Girl with heart outside survives
British officials say a baby born with an extremely rare condition has survived three surgeries to place her heart inside her chest. Glenfield Hospital in Leicester said on Wednesday that baby Vanellope Hope was born in late November with her heart growing on the outside of her body. The unusual condition is called ectopia cordis. Dr. Nick Moore said the baby is in the hospital’s pediatric intensive care unit. He says “she has a long way to go but so far at least she now has a chance at a future.” Most babies born with this condition do not survive although there have been some cases in which surgery has been successful. Infection poses a severe risk to babies with this condition.

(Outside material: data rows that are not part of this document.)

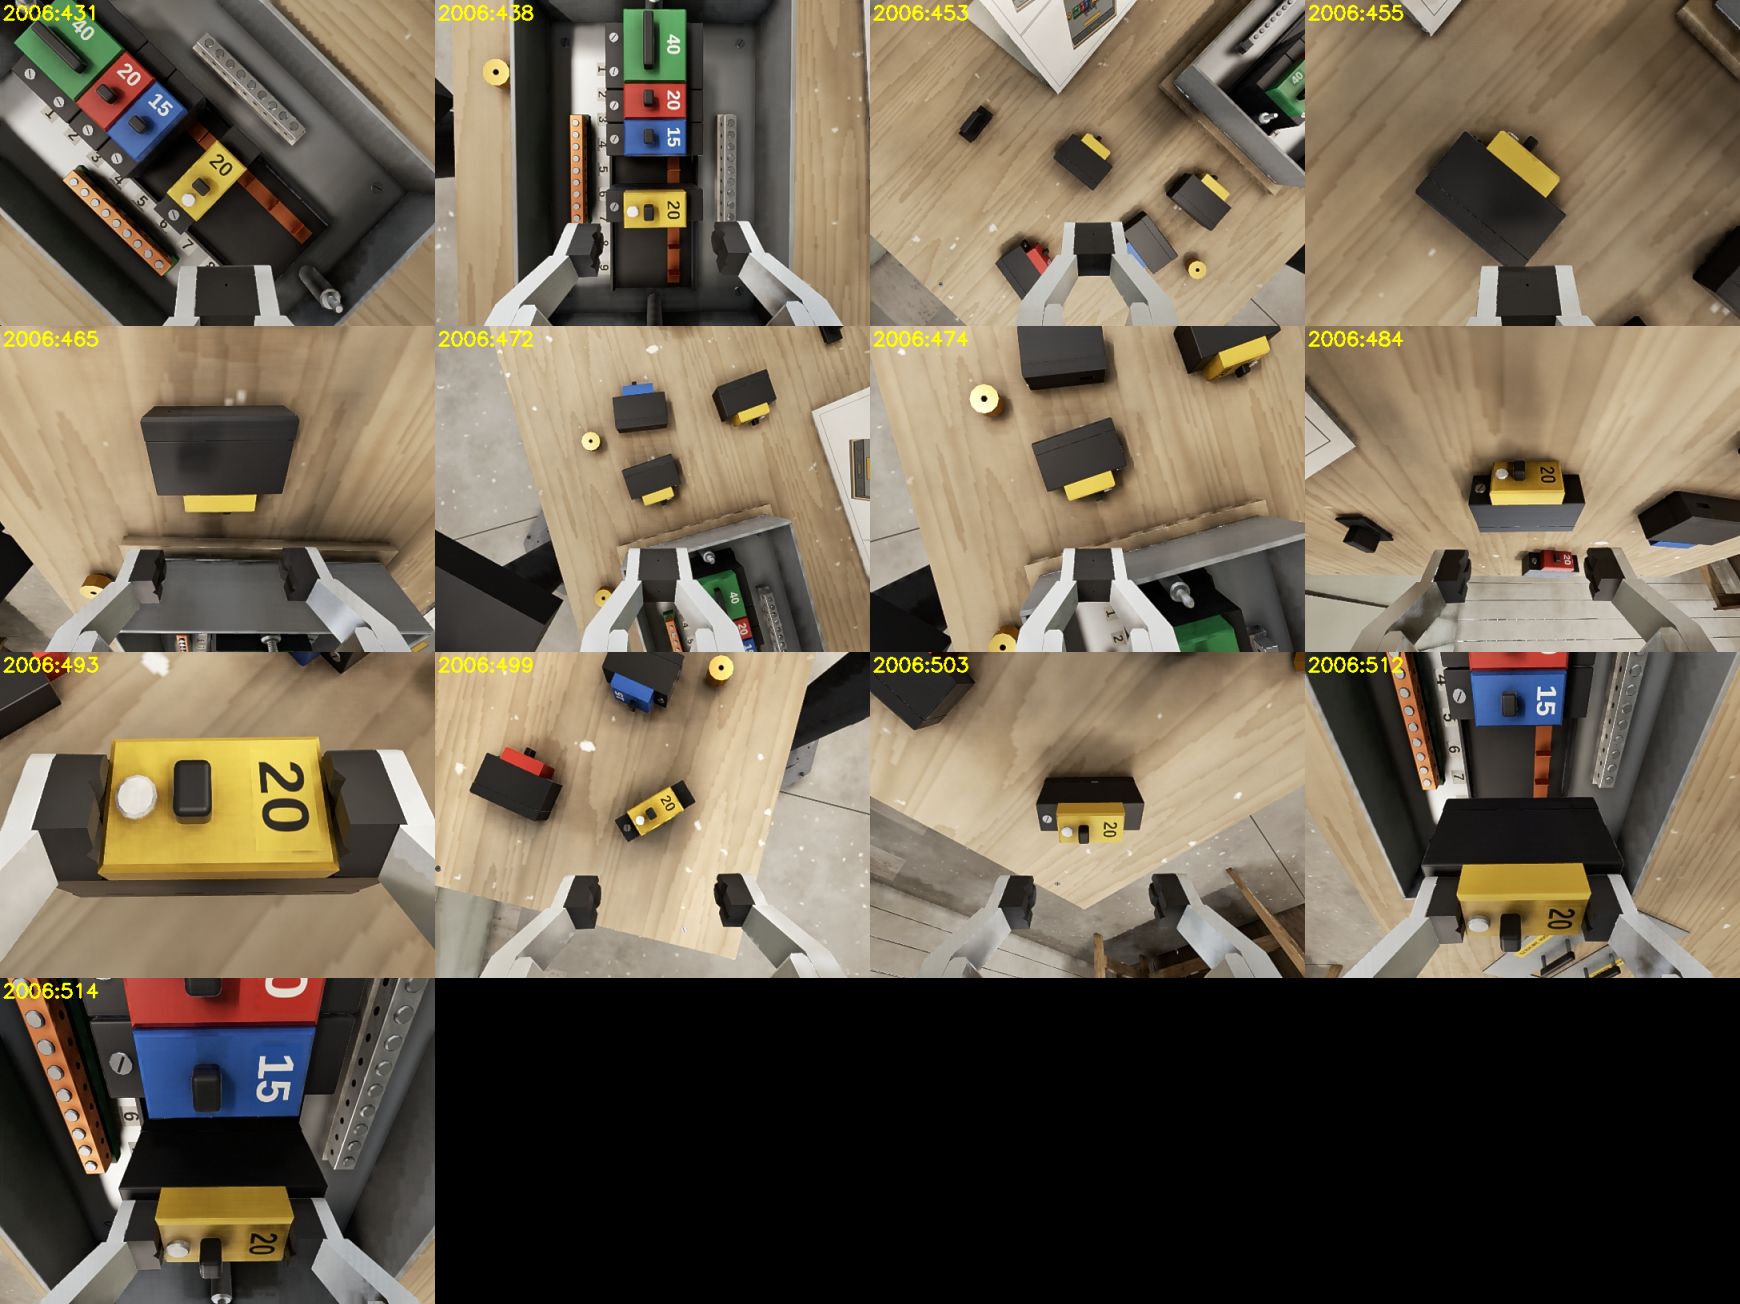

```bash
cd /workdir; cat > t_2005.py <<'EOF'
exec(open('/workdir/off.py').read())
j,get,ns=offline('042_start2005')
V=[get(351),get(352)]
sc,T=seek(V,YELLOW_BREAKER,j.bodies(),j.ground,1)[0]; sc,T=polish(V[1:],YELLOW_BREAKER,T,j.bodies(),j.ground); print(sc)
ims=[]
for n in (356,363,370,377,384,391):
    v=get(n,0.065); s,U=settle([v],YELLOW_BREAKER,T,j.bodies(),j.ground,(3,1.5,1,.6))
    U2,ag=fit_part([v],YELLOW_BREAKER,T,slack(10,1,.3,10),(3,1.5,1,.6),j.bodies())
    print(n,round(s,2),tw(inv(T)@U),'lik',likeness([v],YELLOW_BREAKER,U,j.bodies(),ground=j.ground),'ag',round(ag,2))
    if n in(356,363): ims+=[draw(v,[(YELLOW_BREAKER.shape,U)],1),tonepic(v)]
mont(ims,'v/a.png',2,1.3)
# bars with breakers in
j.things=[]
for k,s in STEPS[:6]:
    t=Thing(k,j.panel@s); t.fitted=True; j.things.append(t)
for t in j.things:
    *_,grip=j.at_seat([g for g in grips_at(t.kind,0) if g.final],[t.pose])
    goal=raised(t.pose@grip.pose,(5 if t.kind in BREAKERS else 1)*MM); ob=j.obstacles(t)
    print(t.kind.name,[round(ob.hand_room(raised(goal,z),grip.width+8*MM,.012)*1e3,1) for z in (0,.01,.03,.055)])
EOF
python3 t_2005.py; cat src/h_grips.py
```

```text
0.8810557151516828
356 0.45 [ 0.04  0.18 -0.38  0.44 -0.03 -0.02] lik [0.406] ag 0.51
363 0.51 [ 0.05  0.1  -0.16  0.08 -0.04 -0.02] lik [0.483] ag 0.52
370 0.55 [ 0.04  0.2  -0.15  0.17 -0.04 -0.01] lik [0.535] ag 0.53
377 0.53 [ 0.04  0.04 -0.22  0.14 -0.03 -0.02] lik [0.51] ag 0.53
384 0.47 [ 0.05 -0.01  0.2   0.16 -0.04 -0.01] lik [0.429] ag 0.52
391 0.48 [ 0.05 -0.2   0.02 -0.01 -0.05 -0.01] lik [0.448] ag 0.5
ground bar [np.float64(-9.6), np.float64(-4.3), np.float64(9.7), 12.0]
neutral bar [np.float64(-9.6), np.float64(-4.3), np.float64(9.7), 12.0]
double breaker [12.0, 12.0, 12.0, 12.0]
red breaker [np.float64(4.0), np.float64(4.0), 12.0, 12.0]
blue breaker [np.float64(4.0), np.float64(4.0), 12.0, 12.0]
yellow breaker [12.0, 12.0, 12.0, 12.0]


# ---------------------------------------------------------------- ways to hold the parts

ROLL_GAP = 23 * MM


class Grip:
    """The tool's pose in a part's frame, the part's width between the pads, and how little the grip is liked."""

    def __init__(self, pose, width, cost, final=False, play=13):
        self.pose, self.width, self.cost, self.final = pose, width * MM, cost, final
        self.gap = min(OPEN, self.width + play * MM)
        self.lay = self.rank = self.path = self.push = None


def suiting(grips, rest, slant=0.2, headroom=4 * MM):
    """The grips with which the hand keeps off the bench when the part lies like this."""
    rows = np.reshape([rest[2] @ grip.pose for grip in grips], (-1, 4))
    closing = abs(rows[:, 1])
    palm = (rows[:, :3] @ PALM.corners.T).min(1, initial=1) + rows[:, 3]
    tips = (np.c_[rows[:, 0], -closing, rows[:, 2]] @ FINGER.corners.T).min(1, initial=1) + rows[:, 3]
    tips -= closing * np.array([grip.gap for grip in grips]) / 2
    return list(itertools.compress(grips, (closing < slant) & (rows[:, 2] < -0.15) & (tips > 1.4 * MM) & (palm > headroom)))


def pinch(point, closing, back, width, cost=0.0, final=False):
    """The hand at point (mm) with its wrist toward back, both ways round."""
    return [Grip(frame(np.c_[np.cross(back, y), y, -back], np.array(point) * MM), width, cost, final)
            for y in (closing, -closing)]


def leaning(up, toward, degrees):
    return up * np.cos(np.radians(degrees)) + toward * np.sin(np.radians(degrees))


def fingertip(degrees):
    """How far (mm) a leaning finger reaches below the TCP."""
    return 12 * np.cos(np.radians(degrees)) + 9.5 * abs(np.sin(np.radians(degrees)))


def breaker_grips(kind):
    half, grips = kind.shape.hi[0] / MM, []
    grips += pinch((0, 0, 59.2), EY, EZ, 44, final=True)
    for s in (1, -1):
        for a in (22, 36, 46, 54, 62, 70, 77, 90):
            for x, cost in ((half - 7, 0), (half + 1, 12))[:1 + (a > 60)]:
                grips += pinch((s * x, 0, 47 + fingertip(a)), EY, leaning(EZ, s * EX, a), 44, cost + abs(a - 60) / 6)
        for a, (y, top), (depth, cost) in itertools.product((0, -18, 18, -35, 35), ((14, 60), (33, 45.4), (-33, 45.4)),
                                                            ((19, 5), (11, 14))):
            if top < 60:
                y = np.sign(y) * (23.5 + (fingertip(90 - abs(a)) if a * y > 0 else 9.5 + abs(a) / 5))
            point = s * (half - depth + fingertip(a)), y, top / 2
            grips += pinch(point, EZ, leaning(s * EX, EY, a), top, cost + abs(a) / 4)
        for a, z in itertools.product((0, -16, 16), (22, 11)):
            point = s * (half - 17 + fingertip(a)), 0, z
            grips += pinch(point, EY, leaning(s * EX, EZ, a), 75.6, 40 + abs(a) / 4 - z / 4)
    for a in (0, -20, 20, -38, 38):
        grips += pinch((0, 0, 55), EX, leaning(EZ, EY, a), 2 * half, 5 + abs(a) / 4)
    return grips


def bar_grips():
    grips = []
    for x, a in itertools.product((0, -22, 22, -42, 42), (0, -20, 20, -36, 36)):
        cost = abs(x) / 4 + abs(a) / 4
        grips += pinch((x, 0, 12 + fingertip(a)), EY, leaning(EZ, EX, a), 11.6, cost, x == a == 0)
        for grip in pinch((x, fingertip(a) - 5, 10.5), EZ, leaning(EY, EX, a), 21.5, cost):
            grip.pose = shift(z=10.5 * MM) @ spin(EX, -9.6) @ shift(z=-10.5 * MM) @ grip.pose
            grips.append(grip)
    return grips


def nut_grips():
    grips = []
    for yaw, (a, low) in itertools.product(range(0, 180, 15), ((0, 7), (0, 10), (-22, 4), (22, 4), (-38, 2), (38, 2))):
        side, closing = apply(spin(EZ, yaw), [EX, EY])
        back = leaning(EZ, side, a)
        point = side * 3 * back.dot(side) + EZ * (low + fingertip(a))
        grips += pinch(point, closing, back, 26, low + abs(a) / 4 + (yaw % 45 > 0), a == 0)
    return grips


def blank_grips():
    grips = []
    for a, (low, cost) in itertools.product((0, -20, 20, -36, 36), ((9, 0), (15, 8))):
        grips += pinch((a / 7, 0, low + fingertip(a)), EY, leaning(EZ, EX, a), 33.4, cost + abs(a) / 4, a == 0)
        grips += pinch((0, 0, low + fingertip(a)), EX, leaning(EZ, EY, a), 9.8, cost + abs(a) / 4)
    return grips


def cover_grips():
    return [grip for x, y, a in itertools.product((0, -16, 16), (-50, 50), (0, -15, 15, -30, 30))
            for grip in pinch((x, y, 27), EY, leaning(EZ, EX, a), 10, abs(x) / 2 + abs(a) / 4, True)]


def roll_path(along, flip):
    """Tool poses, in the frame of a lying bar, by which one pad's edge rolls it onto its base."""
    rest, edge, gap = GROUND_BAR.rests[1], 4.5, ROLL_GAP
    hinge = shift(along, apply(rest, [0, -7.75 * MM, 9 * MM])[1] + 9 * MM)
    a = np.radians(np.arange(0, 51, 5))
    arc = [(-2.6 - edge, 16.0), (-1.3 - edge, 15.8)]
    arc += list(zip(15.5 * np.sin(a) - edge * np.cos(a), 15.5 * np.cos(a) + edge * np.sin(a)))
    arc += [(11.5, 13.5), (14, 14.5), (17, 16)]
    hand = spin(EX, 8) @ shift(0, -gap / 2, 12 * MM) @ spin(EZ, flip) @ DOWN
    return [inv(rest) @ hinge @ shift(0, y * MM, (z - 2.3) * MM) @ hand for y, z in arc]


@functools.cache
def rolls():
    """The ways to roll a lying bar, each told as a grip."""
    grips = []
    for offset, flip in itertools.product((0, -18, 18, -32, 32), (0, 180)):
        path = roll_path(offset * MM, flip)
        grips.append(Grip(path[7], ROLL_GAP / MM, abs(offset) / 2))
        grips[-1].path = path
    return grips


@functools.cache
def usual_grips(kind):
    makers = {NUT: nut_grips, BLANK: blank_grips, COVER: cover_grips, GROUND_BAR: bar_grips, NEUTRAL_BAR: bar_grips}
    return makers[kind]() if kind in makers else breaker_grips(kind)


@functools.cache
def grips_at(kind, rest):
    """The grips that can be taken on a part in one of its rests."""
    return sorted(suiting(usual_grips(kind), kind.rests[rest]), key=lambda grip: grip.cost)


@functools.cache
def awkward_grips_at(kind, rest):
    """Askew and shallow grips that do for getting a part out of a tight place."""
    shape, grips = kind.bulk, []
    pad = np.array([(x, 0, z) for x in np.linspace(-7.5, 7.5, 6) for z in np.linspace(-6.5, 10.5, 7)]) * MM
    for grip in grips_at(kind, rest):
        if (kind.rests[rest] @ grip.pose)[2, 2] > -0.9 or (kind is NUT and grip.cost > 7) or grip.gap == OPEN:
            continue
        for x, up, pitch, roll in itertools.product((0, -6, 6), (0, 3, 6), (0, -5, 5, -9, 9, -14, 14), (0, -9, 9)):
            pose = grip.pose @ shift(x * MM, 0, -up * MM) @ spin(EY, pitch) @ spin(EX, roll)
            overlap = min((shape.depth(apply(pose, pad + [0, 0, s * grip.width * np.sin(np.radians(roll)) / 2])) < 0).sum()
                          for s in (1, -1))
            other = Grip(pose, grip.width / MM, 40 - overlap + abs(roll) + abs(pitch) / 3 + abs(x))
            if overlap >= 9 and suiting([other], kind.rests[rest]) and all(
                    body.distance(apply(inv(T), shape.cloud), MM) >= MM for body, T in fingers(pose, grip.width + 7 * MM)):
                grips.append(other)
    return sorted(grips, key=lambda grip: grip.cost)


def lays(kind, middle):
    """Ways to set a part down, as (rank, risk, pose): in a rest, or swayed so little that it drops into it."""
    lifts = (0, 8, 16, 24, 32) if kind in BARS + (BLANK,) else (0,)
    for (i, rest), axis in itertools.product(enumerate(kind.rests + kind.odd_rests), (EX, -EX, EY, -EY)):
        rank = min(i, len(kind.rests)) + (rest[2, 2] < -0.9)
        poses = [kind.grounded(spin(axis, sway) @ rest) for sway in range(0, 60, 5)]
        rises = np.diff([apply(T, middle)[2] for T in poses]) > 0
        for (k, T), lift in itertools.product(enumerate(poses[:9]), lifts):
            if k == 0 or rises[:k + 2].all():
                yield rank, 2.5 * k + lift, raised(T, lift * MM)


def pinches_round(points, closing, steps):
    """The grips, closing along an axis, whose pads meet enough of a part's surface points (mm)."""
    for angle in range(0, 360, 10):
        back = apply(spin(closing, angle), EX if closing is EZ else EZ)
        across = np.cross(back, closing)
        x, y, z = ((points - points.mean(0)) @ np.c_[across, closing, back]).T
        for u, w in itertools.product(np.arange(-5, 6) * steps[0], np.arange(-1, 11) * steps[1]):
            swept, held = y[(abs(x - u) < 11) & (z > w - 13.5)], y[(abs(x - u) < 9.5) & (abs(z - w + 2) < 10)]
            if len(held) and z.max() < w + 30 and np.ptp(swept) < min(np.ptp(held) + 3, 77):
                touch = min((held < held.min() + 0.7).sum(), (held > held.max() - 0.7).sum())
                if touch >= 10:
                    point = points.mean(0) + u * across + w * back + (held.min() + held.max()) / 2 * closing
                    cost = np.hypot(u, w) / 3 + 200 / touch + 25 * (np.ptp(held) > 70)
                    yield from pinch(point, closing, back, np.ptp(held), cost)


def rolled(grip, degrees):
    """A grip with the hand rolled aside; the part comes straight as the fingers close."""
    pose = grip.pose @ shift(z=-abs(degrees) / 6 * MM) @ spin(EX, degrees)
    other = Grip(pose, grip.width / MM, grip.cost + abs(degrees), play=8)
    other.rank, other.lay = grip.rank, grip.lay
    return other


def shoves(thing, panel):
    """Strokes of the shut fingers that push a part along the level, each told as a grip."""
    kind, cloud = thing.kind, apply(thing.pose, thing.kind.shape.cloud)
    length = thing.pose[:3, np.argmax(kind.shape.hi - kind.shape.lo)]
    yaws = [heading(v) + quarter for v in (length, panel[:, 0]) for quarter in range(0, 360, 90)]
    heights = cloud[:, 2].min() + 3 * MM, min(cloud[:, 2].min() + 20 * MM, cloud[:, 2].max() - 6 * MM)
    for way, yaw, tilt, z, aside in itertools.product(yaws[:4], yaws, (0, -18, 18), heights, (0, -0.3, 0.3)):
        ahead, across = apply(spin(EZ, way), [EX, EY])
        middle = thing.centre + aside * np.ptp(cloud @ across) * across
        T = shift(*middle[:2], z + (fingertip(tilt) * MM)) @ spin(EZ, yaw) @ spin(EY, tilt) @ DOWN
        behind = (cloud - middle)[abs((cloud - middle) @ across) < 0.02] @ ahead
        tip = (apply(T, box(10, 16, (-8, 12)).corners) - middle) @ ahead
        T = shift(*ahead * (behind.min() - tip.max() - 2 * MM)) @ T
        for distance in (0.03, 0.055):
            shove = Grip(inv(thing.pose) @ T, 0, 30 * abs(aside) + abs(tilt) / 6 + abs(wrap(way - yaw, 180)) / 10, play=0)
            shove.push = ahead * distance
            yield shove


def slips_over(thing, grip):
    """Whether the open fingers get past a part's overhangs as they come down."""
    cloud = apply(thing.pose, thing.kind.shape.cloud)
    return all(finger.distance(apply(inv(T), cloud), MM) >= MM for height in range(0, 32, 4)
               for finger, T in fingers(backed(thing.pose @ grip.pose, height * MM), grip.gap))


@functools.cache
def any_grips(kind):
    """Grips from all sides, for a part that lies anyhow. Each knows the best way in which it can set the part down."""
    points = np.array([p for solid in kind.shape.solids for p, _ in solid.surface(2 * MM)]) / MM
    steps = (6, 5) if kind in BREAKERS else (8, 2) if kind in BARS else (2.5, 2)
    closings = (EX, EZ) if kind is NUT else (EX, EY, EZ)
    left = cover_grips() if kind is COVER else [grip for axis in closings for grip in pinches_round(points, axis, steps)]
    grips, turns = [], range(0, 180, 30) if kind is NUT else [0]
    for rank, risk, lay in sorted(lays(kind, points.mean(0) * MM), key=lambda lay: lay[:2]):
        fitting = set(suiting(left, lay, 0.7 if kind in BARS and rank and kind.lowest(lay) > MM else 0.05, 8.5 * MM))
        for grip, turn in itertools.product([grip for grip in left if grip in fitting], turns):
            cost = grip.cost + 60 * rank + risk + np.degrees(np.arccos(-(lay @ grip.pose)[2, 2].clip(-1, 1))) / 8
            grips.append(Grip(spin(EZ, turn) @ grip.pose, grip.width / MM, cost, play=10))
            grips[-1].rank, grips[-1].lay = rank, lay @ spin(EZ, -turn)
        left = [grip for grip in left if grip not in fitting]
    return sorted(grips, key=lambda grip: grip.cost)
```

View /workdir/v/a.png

Vanellope, who was delivered three weeks ago in Leicester, was born with the extremely rare condition ectopia cordis, the BBC reports. Ectopia cordis is a congenital malformation in which the heart is abnormally located either partially or totally outside of the thorax. Vanellope’s parents, Naomi Findlay, 31, and Dean Wilkins, 43, from Nottingham, told the BBC that they were advised to terminate the pregnancy when ultrasounds showed the baby had no breastplate and her heart was outside her chest. “The chances of survival were next to none — no-one believed she was going to make it except us,” Wilkins said.
Vanellope is believed to be the first baby with the condition in the U.K. to survive, according to staff at the Glenfield Hospital where she is being treated, time.com reported. Babies born with ectopia cordis have just a 10% chance of survival. In the U.S., in recent years, there have been a few cases where babies have survived following surgery, including Audrina Cardenas who was born in Texas in 2012, and Kieran Veitz who was born in 2015, time.com added.